Seguro de responsabilidade civil profissional
No Brasil, estão disponíveis no mercado seguros de responsabilidade civil profissional para várias modalidades de atividades, entre elas, seguros específicos para administradores. São os chamados seguros D&O, para “Directors & Officers”.
Os seguros de D&O garantem uma espécie de “blindagem” para o patrimônio de membros de alta administração de companhias (diretores, membros de conselho, gerentes) perante ações e processos judiciais movidos por acionistas e/ou terceiros contra tais administradores.
A mudança da legislação, como acima reportado, e a aplicação de fato dos termos da lei, traduzida em um crescente numero de ações ajuizadas contra companhias por atos de má administração de seus representantes tem diretamente causado impacto no mercado brasileiro de seguros de D&º De fato, e segundo dados estatísticos da Superintendência de Seguros Privados, a SUSEP, o seguro de D&O apresentou um crescimento de 12,3% no ano de 2005.

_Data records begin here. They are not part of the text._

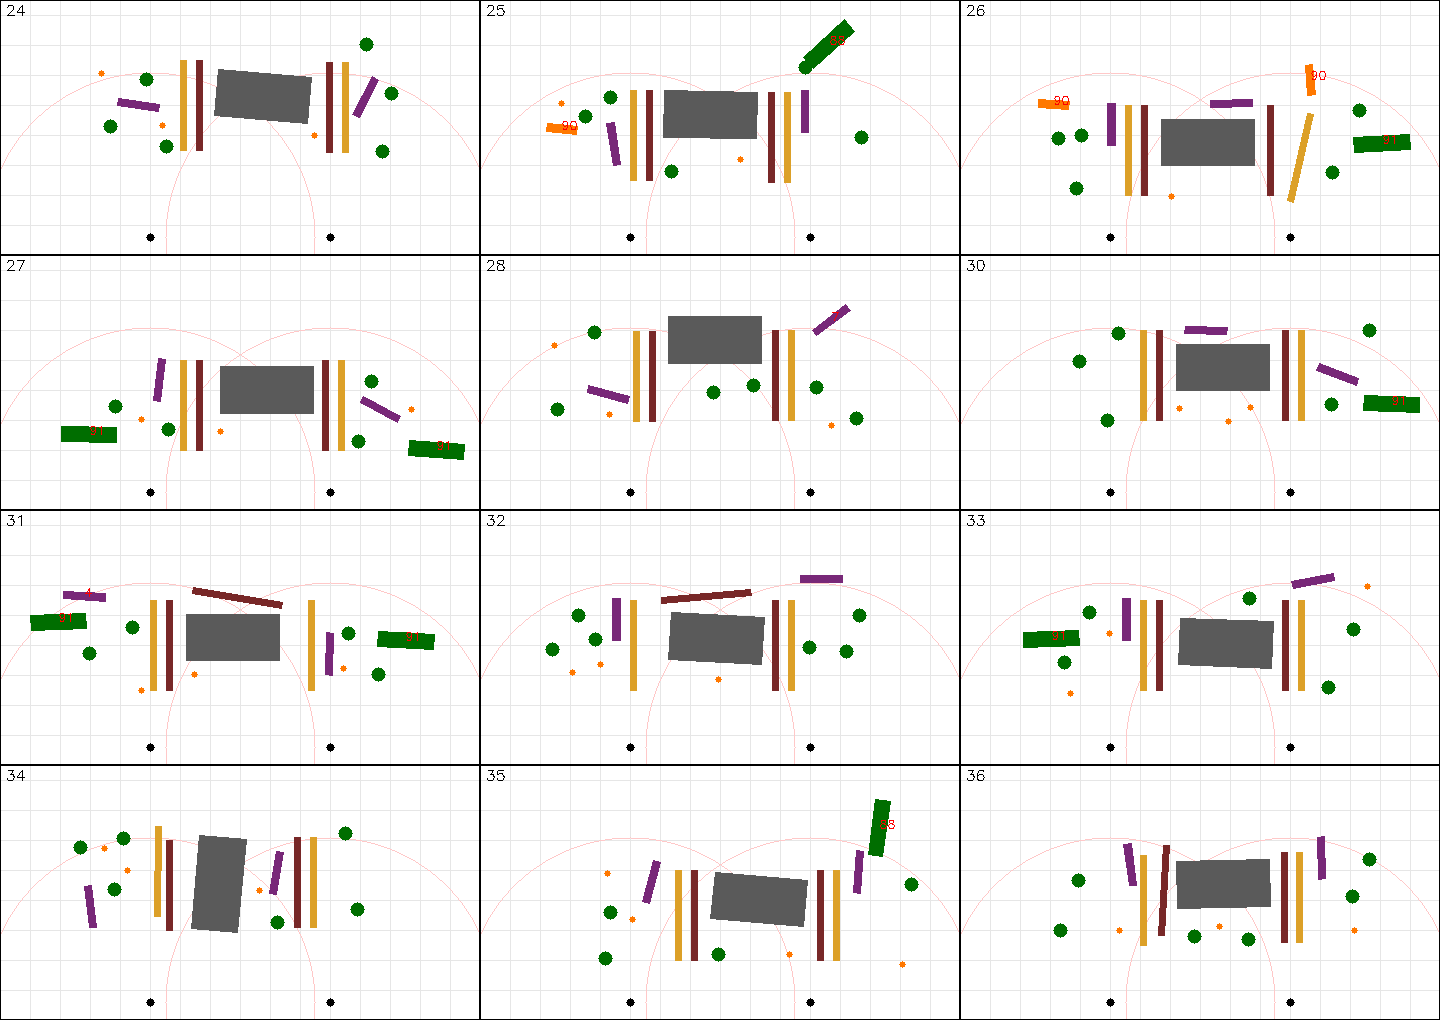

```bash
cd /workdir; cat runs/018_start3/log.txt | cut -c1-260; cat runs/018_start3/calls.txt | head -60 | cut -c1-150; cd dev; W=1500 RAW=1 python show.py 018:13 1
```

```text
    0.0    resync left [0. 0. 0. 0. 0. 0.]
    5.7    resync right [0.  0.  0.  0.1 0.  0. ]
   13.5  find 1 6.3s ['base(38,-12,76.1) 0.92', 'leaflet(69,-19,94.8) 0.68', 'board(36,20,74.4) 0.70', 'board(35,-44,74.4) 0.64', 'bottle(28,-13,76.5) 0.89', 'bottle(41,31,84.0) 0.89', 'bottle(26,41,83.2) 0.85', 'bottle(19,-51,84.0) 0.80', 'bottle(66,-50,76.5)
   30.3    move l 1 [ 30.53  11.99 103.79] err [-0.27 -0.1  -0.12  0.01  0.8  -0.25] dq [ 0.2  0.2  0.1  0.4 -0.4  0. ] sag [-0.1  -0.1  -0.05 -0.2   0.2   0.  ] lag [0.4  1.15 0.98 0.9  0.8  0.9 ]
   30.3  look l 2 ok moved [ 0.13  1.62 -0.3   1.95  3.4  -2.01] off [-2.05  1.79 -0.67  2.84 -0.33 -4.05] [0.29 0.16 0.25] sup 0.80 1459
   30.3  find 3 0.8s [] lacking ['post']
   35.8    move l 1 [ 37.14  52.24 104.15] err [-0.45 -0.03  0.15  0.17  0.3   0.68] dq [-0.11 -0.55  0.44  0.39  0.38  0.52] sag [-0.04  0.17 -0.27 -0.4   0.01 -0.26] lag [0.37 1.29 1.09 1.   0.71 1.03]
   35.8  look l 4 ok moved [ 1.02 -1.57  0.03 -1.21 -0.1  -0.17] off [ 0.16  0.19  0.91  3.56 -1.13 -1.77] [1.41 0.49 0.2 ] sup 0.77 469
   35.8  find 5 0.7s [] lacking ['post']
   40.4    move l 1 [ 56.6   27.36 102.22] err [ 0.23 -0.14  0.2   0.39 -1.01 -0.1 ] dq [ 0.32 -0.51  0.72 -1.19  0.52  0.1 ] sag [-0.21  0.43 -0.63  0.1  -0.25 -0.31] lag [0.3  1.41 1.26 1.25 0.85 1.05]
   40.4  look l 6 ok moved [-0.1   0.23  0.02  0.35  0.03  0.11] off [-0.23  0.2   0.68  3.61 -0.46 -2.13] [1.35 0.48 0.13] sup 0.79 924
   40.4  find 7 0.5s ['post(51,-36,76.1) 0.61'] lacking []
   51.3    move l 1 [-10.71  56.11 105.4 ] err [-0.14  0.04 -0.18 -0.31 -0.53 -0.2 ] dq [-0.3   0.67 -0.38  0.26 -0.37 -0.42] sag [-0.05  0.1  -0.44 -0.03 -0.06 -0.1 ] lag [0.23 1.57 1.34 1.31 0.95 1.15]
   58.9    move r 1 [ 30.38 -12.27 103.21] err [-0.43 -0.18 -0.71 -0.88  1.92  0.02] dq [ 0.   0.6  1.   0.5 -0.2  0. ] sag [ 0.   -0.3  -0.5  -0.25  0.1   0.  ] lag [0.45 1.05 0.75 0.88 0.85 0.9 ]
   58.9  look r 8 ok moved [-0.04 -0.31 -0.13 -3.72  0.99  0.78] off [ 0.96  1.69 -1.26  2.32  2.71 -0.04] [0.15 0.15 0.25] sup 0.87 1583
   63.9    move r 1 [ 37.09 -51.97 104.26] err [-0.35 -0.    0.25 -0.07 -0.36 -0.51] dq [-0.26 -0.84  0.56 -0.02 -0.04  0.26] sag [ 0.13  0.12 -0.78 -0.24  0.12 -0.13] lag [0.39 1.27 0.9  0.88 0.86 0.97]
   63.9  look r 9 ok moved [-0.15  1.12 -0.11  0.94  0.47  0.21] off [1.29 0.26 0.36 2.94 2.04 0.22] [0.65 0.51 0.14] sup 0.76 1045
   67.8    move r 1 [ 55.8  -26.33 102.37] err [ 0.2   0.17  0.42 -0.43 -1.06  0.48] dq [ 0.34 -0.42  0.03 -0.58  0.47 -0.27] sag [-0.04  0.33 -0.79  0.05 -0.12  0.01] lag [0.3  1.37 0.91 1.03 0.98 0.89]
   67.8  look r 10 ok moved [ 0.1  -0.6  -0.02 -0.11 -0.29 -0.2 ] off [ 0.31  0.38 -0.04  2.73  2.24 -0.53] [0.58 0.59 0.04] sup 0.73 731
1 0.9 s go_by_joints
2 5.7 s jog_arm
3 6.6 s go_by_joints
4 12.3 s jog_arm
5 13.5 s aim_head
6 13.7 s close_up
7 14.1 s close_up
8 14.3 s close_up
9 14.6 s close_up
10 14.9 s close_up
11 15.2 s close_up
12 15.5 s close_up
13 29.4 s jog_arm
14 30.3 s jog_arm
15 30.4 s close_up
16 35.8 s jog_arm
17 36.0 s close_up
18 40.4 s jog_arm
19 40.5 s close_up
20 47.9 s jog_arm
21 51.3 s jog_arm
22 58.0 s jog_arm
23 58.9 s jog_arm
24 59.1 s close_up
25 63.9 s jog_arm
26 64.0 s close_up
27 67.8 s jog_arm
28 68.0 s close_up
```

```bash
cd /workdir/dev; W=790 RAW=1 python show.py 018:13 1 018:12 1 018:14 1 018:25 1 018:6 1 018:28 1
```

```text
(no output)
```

Para que a seguradora possa determinar se o seguro é viável e o prêmio, é necessário preencher um formulário para a análise do risco. Porém, é possível calcular por alto um prêmio de 1 a 3% do valor da importância segurada.
——————————————————————————- – [1] Carvalhosa, Modesto. Comentários ao Código Civil: Parte Especial: Do Direito de Empresa – Vol. 13. Saraiva, 2003, pag. 102.
[2] Idem, ibidem.
[3] Campinho, Sérgio. O Direito de Empresa – À Luz do Novo Código Civil. 2ª Edição. Revonar, 2003.